Прошедши на конюшню, где стояли его лошади и спали прибывшие с ним козаки, он разбудил одного из них.
— Вставай, Рябошапко, — обратился он к нему, когда разбуженный козак был наконец в состоянии понять обращенные к нему слова, — готовься в дорогу: сейчас дам тебе листы, поедешь ко мне в Суботов. Я думаю, как ехать, ты знаешь?
— Знаю, знаю, — улыбнулся Рябошапка, — да тут еще и один человек есть знакомый из Чигирина, Чмырем зовут.
— Чмырем? А, знаю, знаю, — обрадовался Богдан, — так ты вот приведи его ко мне, а сам готовься. Утром рано поедешь.

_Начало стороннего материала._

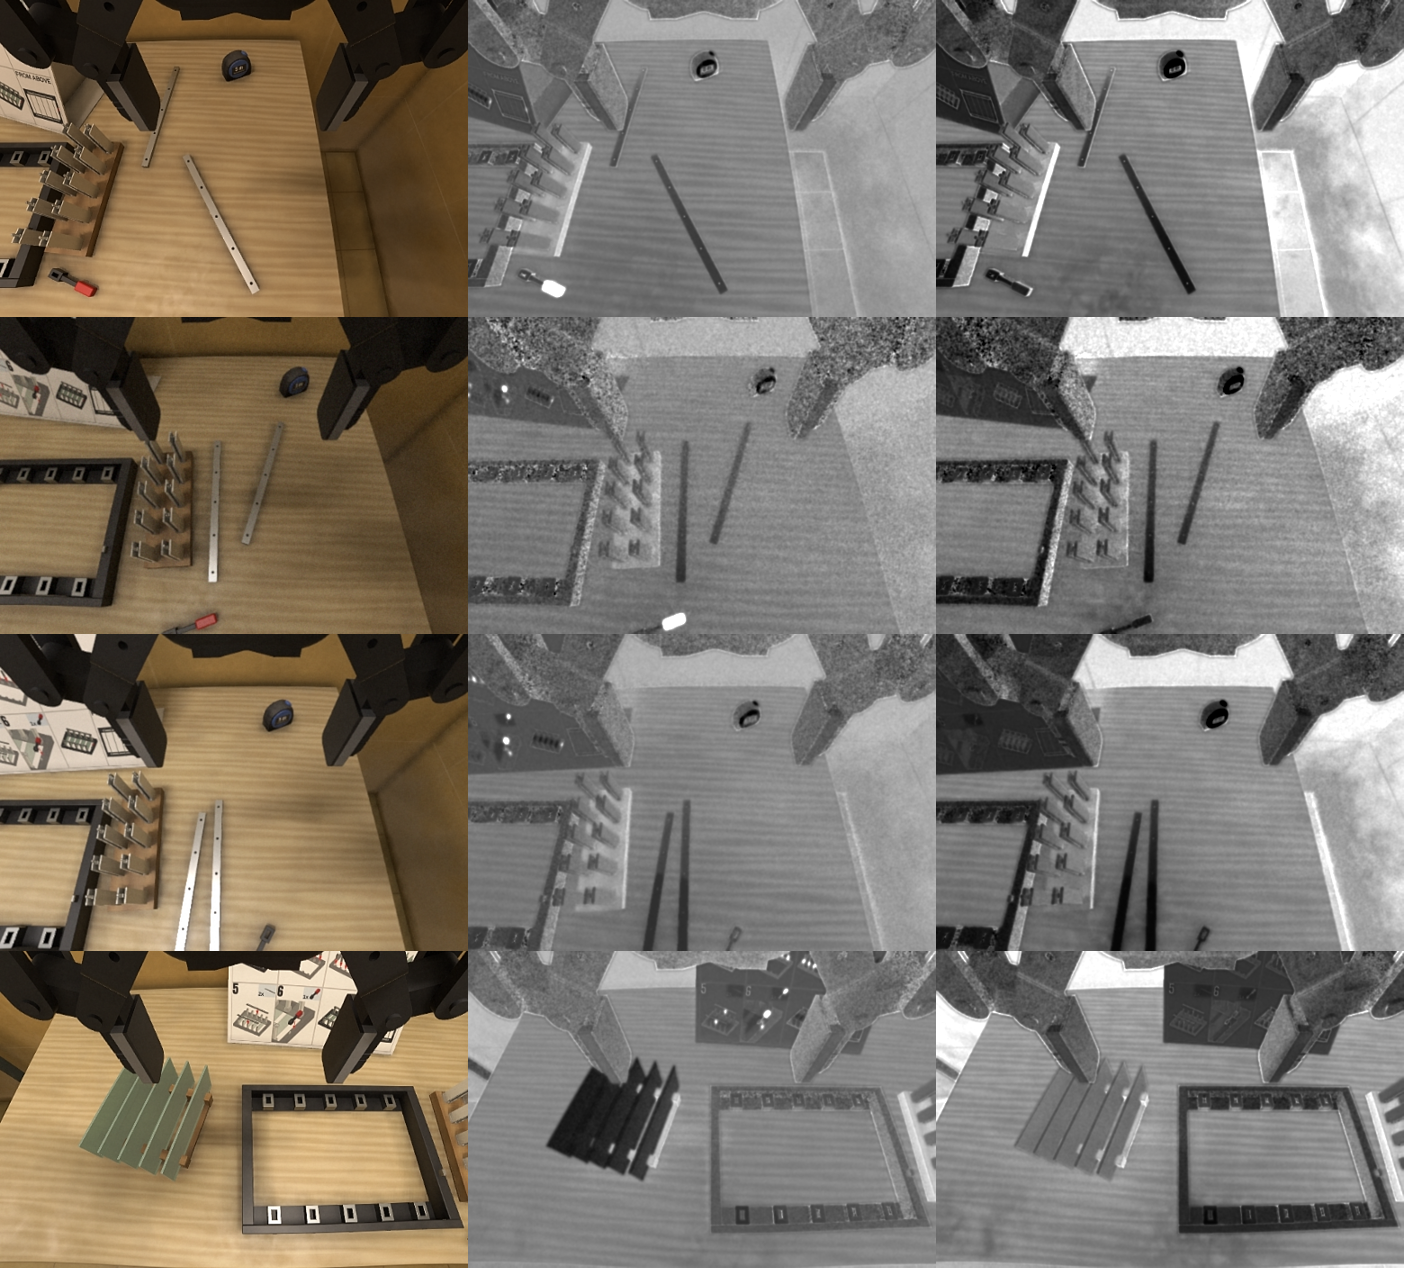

Отдав приказания и другим козакам быть готовыми двинуться чуть свет в путь, Богдан отправился в дом и принялся торопливо писать Ганне и Гандже письма, а потом пришел и Чмырь. Он передал Богдану, что в Суботове пока, насколько он мог знать, обстояло благополучно. В горячей беседе с ним Богдан не замечал ни раскатов грома, ни ослепительных молний, ни бури; впрочем, туча коснулась только крылом Каменца, и ее сменило свежее, доброе, ликующее утро.